Slowly but surely, we have seen these idiot vampires become better, more in touch with their humanity, more willing to care about each other. Nadja began the season with a lust for power that saw her rip someone’s actual heart out of their chest. By the finale, she’s willing to turn down ultimate power to stay with the person she loves. Nandor the Relentless has finally, um, relented: He is willing to accept his former familiar’s affection and company — once Guillermo learns to stand up for himself — and it’s clear from his forlorn expression while boarding the train alone that he realizes it wasn’t the journey he wanted but the companion.
Season three has felt different from the beginning — partly because season two, which came out just as the pandemic hit its terrifying and isolating first wave, made the show feel important. It was a source of comfort and escapism for people (like me) stuck at home worrying about whether they’d be able to buy toilet paper tomorrow and which of the people they care about might not make it. Even in this context, the show had every excuse to deliver a formulaic rendering of a group of funny-voiced vampires stuck in a human world they don’t understand, and it would have been enough. (And easier, given that this season was filmed in the midst of the pandemic.) Instead, each character is given a chance to grow, and the show expands well beyond the walls of the house to explore new nooks and crannies of its world. Everything this season felt deliberate; there were no throwaway or awkwardly timed episodes. Everything in this show matters. Not just to us but also to its dumb, stupid vampires.
Each cast member came at this season full force: Mark Proksch found ways to make an energy vampire lovable, Natasia Demetriou is simply the funniest person on TV, Kayvan Novak spent this season embarrassing the Television Academy for snubbing him at the Emmys, Matt Berry delivers a romantic monologue in the finale that makes plain how great a leading man he could (but chooses not to) be, and Harvey Guillén just can’t stop getting better. He keeps finding new, bigger ways to fill a role that requires him to be meek. I can’t stop thinking about the cold open of “A Farewell” and his politely panicked delivery of “What’s happening? What’s happening?” — it hits a specific, hilarious note that should make anyone who has ever worked in a support or customer-facing role feel seen. He nails multiple big action sequences then bounces right back into delivering those awkward looks to camera that make Jim Halpert seem childish. That’s called range.

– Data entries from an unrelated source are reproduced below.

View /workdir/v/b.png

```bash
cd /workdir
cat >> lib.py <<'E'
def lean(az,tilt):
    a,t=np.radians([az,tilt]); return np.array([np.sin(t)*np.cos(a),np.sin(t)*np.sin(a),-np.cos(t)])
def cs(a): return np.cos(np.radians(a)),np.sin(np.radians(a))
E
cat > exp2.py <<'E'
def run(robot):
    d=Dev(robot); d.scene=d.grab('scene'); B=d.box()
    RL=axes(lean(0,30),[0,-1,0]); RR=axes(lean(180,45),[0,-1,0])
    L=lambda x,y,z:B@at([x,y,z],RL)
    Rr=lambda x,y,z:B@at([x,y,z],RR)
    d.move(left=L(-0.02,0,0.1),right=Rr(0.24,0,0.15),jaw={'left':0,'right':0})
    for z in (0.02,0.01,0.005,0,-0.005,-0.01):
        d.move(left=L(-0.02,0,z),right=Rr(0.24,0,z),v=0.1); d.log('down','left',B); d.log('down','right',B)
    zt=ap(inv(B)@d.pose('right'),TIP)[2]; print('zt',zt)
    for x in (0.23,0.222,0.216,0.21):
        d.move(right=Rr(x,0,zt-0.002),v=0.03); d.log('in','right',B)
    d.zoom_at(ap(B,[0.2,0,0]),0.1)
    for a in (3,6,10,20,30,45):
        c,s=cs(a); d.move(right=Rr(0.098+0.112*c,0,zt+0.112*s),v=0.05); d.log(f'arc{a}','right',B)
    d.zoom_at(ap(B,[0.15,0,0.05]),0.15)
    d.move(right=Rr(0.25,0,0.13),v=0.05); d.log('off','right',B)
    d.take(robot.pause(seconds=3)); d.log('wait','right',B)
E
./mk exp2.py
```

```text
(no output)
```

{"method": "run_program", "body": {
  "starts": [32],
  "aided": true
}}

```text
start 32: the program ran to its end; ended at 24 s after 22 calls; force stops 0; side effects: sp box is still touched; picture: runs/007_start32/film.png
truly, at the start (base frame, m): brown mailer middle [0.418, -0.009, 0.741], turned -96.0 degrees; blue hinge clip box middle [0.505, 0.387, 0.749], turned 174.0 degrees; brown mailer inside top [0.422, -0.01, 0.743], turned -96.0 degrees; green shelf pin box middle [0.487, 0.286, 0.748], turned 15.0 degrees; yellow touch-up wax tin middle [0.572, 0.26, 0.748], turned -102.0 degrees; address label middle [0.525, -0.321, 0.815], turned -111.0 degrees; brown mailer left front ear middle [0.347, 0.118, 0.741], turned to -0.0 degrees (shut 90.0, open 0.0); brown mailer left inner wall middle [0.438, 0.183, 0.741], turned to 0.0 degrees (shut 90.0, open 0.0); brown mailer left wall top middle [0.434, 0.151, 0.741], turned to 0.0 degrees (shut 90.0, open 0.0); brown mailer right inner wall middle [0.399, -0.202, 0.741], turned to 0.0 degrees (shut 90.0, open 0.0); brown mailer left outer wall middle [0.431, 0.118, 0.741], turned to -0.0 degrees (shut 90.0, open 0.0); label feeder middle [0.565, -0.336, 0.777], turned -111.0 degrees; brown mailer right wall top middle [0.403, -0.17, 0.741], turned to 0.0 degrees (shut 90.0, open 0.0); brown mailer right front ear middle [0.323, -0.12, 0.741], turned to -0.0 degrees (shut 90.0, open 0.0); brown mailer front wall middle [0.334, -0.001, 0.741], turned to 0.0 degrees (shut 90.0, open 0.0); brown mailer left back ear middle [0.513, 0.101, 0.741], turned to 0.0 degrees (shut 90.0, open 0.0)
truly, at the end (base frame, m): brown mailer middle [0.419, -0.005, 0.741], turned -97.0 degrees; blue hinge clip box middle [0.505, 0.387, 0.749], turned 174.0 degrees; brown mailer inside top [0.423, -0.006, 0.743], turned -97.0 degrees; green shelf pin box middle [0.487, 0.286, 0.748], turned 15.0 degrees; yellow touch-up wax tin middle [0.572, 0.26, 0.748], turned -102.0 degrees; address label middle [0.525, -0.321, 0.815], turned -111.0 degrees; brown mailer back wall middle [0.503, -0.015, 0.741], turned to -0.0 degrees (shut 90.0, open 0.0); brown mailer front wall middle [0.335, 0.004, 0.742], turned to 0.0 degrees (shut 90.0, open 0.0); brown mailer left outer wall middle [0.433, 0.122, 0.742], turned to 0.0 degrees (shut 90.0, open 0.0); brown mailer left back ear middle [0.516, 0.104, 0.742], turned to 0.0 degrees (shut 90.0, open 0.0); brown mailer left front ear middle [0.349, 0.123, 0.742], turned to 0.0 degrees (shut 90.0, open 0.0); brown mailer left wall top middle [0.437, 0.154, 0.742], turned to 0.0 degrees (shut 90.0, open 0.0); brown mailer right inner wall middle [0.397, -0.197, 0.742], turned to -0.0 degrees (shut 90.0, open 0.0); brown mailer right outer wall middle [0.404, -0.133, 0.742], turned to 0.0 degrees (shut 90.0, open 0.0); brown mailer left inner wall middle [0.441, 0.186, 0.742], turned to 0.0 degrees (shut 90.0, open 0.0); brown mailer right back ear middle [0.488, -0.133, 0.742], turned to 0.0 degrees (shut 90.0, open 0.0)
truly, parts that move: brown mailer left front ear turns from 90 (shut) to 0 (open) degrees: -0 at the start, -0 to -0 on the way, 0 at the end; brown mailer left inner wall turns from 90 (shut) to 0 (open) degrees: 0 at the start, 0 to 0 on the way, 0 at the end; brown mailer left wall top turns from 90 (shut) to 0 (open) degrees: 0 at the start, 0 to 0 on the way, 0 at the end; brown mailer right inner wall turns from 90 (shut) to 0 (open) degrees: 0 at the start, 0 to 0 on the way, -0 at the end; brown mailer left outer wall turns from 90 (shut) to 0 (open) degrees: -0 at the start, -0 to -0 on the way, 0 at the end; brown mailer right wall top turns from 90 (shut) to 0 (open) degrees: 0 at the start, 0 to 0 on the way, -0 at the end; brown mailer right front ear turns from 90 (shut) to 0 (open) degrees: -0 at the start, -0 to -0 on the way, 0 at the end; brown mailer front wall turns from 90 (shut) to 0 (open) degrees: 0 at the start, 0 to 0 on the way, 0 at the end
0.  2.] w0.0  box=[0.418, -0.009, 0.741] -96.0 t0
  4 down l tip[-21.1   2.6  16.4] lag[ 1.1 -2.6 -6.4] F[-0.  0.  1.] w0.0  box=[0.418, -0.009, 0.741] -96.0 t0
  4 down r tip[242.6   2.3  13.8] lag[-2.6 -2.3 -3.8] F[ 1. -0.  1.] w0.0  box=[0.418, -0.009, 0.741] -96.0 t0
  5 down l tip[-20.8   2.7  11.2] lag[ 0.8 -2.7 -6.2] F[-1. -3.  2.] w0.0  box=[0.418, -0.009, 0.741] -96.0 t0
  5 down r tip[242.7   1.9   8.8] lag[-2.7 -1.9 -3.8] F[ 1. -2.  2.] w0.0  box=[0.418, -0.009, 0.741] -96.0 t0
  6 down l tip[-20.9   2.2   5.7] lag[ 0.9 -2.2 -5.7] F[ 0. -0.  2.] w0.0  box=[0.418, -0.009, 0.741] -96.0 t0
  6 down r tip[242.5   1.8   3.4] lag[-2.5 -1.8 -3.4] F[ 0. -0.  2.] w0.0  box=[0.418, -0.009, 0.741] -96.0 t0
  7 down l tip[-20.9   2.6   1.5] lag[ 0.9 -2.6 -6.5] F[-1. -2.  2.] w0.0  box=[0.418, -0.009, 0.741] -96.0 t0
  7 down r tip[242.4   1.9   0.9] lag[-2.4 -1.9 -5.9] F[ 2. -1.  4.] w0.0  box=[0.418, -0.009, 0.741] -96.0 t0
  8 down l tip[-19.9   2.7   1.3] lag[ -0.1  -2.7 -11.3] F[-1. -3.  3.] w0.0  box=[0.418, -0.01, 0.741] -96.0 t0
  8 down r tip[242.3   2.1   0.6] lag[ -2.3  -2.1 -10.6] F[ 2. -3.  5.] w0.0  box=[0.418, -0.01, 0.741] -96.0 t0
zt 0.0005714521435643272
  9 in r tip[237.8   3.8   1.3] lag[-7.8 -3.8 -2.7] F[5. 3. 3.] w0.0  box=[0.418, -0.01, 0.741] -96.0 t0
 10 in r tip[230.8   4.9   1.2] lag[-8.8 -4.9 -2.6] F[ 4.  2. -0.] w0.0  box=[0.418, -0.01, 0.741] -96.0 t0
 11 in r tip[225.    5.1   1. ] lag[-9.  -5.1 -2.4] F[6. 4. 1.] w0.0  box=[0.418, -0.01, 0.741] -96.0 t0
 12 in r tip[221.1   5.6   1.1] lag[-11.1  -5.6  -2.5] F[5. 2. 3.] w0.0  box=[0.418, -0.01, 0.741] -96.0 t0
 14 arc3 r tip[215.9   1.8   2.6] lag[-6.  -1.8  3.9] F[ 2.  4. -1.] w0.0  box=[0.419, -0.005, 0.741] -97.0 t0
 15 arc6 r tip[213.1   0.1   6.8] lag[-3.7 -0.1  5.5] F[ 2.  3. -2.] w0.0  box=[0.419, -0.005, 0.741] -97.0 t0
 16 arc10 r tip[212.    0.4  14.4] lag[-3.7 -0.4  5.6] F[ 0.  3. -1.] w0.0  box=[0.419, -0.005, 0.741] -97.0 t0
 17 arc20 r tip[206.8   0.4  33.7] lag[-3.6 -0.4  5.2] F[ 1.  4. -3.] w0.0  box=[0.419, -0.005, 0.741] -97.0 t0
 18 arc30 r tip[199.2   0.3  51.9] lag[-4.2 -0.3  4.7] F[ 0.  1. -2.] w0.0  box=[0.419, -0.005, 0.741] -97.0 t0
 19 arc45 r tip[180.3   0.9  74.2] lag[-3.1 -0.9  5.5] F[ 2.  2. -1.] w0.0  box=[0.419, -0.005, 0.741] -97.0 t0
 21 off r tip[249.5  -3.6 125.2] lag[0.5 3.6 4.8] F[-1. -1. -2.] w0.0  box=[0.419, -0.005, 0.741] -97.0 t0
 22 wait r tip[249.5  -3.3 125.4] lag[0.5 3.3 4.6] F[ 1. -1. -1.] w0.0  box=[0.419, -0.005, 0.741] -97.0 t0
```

The Colin Robinson we met in season one is dead, and the show he was in no longer exists in the same way. That feels right, because none of us exists in the same way. Everyone’s life is different than it was in spring 2020, and there is simply no going back. But that’s okay. Much like our favorite silly vampires, we have been forced to face our own fragility and admit how much we need each other. We end the finale with a song called “Our Love Is Young,” by Andrea and Ervin Litkei, playing over the credits. A mid-credits scene shows Laszlo lovingly hanging the new portrait over the fireplace; though his family is now scattered, he still keeps this as their home. The lyrics implore the listener to care for a fragile, newfound love: “Don’t let it go / Love has just begun / Say you let it grow / Our love is young / So very young.” As baby Colin jumps into the frame to scream and surely drain his new stepdad, we understand that after every ending, no matter how grotesque, there’s a new beginning waiting, but only if we’re willing to admit we care.